The region shows the common features of a fluvial valley, like many other regions on the surface of Mars. The weird thing about Lyot is its age. It is estimated to be between 1.5 and 3 billion years old, so it formed when Mars was already a desert with no flowing water on its surface. The study is published in Geophysical Research Letters.
Its formation has been connected to a suddenly warm atmosphere that thawed ice deposits, although this has not been witnessed anywhere else. The region has a famous crater also named Lyot that's 225 kilometres (140 miles) in diameter. It's likely that the impact event that formed Lyot also jumpstarted the formation of the valley.

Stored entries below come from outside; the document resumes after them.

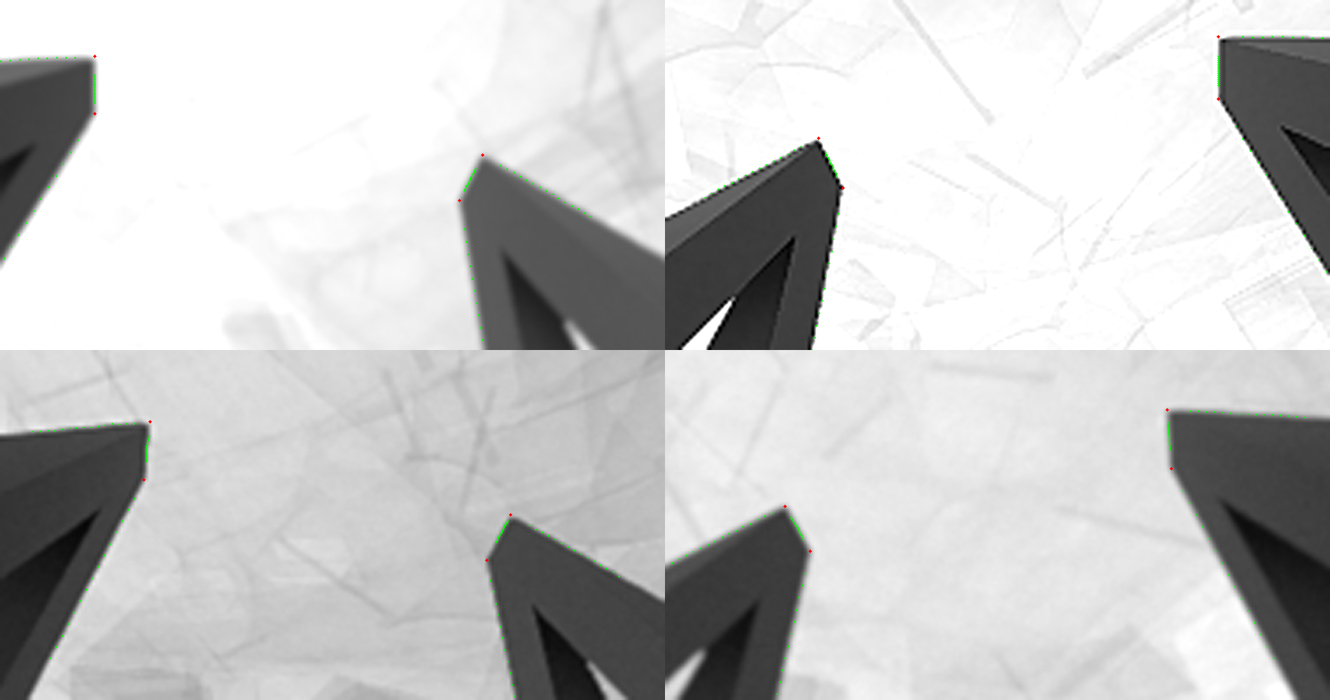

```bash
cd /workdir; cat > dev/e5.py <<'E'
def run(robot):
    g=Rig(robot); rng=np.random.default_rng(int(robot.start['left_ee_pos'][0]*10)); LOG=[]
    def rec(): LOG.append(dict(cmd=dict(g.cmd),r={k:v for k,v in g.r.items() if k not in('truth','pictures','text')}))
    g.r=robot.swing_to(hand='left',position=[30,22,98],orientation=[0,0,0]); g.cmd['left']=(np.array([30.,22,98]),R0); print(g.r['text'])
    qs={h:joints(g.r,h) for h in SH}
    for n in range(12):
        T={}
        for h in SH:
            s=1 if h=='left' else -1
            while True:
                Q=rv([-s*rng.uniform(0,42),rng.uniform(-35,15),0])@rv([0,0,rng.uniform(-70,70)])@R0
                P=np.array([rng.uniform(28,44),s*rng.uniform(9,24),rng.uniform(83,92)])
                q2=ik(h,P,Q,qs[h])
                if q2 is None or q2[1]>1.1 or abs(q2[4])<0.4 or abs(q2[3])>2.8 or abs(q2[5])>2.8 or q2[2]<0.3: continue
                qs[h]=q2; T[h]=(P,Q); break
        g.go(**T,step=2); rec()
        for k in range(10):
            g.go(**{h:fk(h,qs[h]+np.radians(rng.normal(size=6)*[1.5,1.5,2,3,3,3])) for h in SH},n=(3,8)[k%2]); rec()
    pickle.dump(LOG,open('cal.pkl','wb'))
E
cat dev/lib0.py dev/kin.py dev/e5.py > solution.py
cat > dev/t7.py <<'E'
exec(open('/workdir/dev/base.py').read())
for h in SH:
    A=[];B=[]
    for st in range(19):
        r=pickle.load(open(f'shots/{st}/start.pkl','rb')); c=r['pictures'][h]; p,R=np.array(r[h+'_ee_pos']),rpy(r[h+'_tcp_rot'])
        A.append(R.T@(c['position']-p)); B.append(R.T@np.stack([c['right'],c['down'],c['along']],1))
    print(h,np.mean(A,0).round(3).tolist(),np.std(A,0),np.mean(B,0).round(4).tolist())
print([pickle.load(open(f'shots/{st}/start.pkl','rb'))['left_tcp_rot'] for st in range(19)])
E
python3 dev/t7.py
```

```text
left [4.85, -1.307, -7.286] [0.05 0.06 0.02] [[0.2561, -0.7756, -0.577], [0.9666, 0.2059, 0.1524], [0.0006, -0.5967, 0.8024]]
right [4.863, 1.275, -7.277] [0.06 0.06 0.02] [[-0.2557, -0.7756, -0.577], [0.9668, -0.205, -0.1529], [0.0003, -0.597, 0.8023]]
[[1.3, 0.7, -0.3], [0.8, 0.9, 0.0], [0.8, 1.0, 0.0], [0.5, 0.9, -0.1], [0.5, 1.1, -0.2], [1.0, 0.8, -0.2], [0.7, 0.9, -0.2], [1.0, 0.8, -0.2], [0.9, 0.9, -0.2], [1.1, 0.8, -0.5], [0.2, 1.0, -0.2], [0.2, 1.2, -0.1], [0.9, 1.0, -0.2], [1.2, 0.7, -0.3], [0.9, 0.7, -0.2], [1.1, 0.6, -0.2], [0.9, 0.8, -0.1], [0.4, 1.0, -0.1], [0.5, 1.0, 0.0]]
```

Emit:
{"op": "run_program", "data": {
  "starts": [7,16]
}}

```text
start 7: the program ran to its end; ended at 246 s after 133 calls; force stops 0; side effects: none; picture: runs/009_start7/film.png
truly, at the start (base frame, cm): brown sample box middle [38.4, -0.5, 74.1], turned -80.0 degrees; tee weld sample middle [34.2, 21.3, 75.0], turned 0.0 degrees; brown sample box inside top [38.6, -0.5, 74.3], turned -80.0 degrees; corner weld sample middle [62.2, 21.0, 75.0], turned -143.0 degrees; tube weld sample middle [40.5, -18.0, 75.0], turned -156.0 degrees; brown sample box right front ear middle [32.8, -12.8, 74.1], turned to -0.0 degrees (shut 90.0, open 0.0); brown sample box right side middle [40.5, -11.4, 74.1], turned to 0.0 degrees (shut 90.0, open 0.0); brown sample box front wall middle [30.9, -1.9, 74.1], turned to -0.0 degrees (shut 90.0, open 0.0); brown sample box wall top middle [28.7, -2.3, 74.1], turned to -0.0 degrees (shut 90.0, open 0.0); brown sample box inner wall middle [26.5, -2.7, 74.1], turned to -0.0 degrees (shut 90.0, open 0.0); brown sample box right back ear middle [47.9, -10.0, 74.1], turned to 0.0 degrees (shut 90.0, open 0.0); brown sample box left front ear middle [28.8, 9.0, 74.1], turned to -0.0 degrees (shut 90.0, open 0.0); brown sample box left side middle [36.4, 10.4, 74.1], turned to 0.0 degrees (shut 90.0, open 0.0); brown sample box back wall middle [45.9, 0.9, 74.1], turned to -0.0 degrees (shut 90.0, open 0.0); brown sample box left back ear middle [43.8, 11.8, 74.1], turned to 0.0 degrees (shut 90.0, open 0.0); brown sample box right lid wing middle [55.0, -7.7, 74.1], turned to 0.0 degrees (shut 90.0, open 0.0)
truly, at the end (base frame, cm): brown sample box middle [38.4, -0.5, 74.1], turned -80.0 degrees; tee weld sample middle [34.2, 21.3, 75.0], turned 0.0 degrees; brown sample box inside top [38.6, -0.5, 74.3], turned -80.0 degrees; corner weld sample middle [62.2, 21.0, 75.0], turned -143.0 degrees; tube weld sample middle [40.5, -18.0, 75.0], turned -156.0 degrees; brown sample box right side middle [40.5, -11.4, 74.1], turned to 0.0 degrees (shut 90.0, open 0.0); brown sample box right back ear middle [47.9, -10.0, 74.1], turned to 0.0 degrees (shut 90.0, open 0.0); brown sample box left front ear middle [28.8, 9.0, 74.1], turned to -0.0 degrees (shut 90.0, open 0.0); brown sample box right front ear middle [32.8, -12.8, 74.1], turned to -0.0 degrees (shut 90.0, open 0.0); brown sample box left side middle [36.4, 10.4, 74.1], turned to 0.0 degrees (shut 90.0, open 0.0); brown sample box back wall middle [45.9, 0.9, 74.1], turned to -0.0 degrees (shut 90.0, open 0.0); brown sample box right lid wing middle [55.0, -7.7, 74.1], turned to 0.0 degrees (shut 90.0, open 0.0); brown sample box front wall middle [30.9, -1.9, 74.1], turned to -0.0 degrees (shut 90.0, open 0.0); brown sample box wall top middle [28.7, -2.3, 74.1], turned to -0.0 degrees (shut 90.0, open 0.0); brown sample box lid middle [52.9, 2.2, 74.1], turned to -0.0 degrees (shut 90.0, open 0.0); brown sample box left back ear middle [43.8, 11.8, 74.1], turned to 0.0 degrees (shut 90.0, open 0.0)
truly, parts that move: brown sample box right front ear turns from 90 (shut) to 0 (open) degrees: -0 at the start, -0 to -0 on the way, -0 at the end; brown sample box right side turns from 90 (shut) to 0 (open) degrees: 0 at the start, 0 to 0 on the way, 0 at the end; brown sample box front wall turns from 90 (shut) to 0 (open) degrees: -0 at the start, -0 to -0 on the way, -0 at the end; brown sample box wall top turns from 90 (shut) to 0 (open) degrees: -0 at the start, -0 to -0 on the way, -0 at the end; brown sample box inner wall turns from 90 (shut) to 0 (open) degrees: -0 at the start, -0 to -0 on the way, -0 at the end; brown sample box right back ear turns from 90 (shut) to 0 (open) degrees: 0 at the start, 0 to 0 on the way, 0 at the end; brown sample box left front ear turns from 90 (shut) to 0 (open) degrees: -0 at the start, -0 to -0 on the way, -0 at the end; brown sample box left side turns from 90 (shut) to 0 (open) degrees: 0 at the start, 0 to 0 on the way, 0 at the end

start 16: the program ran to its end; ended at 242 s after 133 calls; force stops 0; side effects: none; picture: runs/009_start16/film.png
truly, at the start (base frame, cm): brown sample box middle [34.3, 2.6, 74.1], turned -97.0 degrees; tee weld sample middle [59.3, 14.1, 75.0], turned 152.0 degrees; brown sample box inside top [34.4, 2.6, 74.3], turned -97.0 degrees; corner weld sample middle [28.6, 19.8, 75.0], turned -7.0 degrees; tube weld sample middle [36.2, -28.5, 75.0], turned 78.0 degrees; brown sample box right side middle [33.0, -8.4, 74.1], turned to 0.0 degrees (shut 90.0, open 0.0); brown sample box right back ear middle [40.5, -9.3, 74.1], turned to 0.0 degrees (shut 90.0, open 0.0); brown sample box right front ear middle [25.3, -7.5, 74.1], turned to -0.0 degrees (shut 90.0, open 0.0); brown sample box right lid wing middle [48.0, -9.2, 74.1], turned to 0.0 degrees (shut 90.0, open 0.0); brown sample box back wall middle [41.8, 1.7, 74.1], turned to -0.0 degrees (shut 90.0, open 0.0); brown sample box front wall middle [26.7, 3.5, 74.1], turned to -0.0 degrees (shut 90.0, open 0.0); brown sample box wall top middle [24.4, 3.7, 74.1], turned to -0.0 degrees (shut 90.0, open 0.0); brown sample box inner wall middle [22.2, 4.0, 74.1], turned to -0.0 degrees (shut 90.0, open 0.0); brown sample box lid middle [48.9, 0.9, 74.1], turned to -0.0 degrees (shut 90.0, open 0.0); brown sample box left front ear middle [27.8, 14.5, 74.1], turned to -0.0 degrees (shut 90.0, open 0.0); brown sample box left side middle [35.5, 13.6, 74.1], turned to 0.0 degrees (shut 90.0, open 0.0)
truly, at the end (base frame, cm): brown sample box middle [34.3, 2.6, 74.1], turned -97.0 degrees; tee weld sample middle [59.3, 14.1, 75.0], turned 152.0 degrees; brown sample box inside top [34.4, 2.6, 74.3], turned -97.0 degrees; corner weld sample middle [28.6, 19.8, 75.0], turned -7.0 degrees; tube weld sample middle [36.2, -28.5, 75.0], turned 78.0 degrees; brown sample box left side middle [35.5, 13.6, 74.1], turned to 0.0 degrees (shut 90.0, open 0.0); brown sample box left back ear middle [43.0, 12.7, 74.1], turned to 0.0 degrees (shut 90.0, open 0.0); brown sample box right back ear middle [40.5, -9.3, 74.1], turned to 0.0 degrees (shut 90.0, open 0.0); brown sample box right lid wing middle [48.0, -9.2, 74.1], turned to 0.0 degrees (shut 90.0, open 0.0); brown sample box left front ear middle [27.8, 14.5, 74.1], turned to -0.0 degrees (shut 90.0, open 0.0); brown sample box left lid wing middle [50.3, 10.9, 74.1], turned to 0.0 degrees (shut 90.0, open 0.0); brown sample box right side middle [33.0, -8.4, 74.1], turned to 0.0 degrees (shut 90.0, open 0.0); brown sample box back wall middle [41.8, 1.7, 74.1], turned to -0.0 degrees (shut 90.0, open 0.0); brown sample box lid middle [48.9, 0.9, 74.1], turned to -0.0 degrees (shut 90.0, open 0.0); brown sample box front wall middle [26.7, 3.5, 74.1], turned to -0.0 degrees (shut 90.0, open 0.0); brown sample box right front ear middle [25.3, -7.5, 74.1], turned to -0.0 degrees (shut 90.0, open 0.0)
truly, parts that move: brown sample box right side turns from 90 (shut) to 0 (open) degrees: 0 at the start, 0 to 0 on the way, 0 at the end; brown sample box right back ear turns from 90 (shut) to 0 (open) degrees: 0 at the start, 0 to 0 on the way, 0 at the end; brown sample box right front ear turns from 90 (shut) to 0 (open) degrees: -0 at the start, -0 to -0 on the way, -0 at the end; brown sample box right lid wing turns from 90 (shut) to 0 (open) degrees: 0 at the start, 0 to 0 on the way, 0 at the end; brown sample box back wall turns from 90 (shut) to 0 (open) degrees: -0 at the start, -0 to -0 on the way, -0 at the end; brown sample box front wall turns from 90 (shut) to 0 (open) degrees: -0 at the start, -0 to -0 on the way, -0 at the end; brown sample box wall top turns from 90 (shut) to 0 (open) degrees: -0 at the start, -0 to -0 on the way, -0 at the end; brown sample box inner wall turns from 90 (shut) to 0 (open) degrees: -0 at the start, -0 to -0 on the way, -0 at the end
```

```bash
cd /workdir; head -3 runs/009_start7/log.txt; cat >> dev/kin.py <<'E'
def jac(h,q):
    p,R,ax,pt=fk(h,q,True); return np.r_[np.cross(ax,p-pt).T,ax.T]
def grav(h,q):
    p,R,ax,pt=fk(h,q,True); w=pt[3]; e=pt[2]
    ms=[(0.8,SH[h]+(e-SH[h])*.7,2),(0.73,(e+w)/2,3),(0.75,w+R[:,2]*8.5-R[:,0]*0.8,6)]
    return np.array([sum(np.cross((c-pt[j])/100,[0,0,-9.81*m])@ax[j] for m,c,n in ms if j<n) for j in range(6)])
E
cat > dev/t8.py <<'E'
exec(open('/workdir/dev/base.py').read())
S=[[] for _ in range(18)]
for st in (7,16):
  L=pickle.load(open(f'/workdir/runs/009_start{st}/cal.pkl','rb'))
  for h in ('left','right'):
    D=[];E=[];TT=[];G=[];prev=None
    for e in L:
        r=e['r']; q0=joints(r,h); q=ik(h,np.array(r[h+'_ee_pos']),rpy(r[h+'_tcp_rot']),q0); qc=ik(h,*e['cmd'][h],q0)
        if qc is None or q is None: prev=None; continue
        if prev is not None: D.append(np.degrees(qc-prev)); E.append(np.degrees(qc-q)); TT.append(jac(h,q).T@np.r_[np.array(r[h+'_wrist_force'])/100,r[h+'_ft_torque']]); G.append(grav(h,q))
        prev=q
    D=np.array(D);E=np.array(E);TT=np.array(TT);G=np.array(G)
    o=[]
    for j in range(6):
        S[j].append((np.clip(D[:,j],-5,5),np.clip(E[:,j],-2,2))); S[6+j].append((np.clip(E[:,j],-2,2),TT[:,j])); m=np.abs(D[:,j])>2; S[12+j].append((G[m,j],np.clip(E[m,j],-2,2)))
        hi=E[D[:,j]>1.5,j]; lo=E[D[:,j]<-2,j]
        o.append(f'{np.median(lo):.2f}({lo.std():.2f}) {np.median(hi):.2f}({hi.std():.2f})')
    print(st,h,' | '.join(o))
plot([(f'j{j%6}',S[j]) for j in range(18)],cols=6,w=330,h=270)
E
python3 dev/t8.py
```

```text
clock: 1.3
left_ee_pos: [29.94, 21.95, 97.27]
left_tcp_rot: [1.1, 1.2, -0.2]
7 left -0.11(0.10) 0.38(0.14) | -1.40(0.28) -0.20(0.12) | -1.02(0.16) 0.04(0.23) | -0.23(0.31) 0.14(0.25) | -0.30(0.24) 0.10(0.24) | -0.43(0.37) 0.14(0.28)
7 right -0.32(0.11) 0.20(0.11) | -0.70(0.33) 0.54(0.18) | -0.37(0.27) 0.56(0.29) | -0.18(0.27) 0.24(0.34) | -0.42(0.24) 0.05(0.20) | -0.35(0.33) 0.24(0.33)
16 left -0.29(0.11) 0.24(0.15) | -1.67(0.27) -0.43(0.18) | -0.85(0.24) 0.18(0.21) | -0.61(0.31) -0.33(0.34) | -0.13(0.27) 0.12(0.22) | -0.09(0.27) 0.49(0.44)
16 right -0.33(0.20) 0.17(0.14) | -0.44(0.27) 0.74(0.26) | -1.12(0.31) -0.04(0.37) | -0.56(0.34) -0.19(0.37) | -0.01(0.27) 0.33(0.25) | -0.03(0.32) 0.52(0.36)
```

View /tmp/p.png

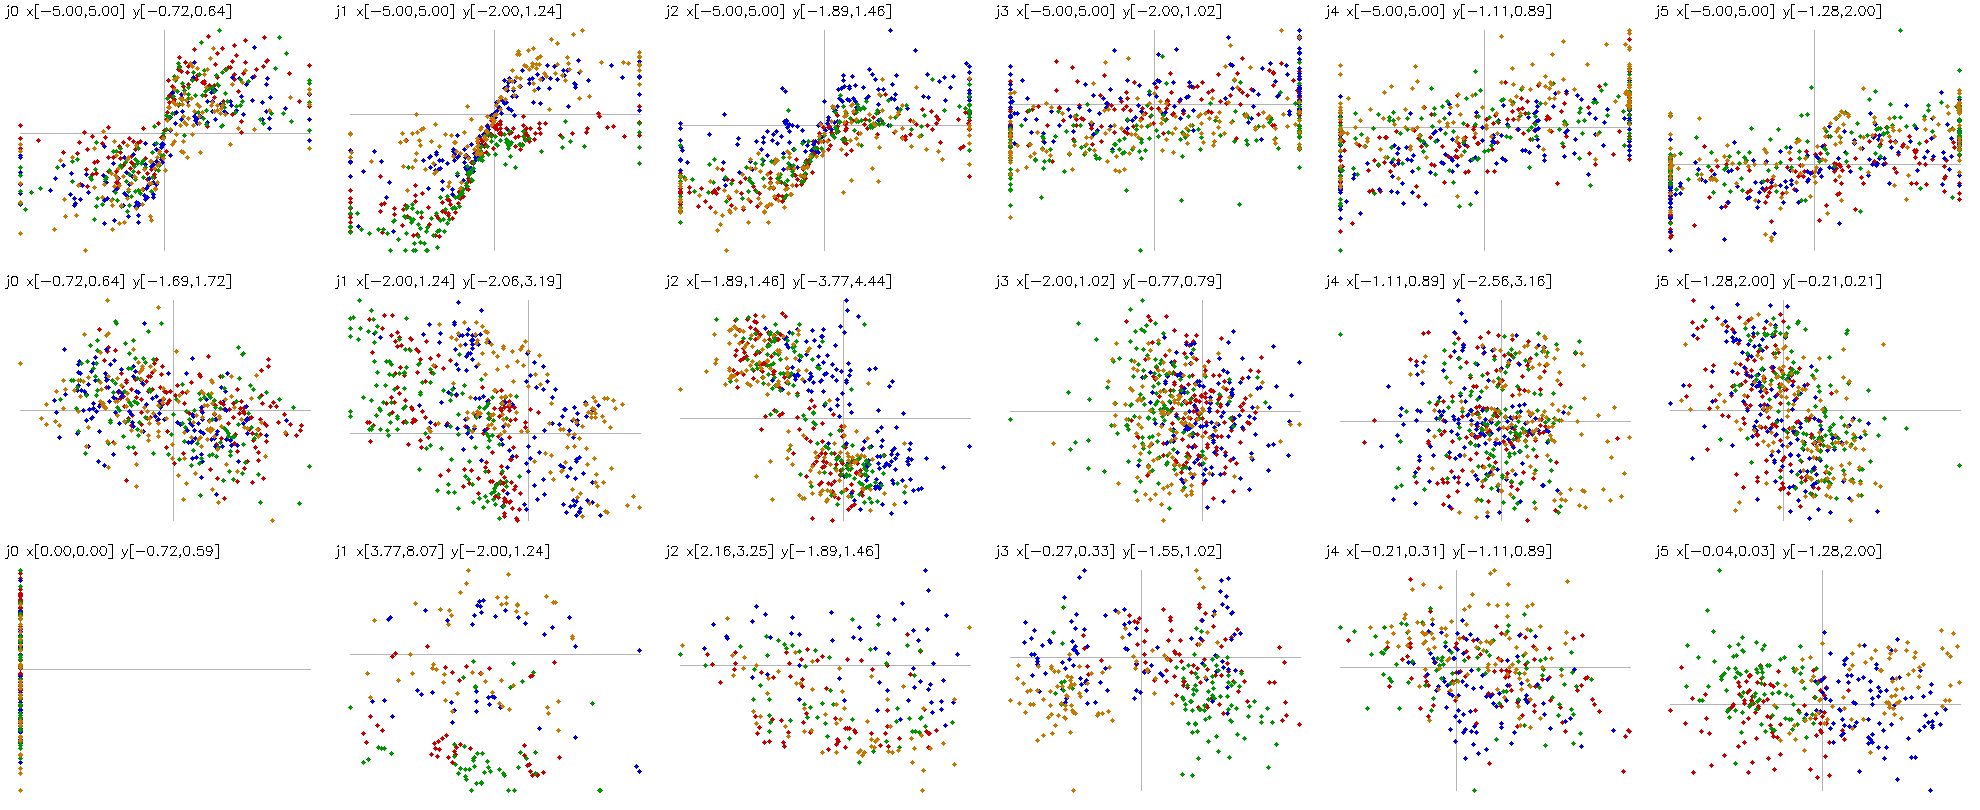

“Based on the likely location of ice deposits during this period of Mars’ history, and the amount of meltwater that could have been produced by Lyot ejecta landing on an ice sheet, we think this is the most plausible scenario for the formation of these valleys,” lead author David Weiss of Brown University said in a statement.
The team also looked at alternative scenarios that connected the asteroid to the formation of the valleys. The impact might have released a buried reservoir of water, which then moved outwards and carved the valleys. This is believed to be an unlikely scenario as there’s little supporting evidence for it.
“If these were formed by deep groundwater discharge, that water would have also flowed into the crater itself,” Weiss added. “We don’t see any evidence that there was water present inside the crater.”
Another possibility was rain. The impact must have vaporized a huge amount of ice and rock, which rained down afterward and could have carved the valleys we now observe. However, this hypothesis too seems unlikely. The valleys start far away from the crater, and they left the material ejected by the impact untouched.
“The vast majority of the valleys seem to emerge from beneath the ejecta on its outer periphery, which casts serious doubt on the rainwater scenario.”
A strong piece of evidence for the hot rock melting ice scenario is the lack of secondary craters. When a powerful impact happens, rocks will be thrown around and produce tiny craters near the main one. There’s a lot less around Lyot crater than one would expect. Based on that, the researchers estimate an ice cap between 20 and 300 meters (66 and 985 feet) thick.
Researchers are now considering if this mechanism could have also played a role much earlier in Mars' history when the Red Planet wasn’t that red.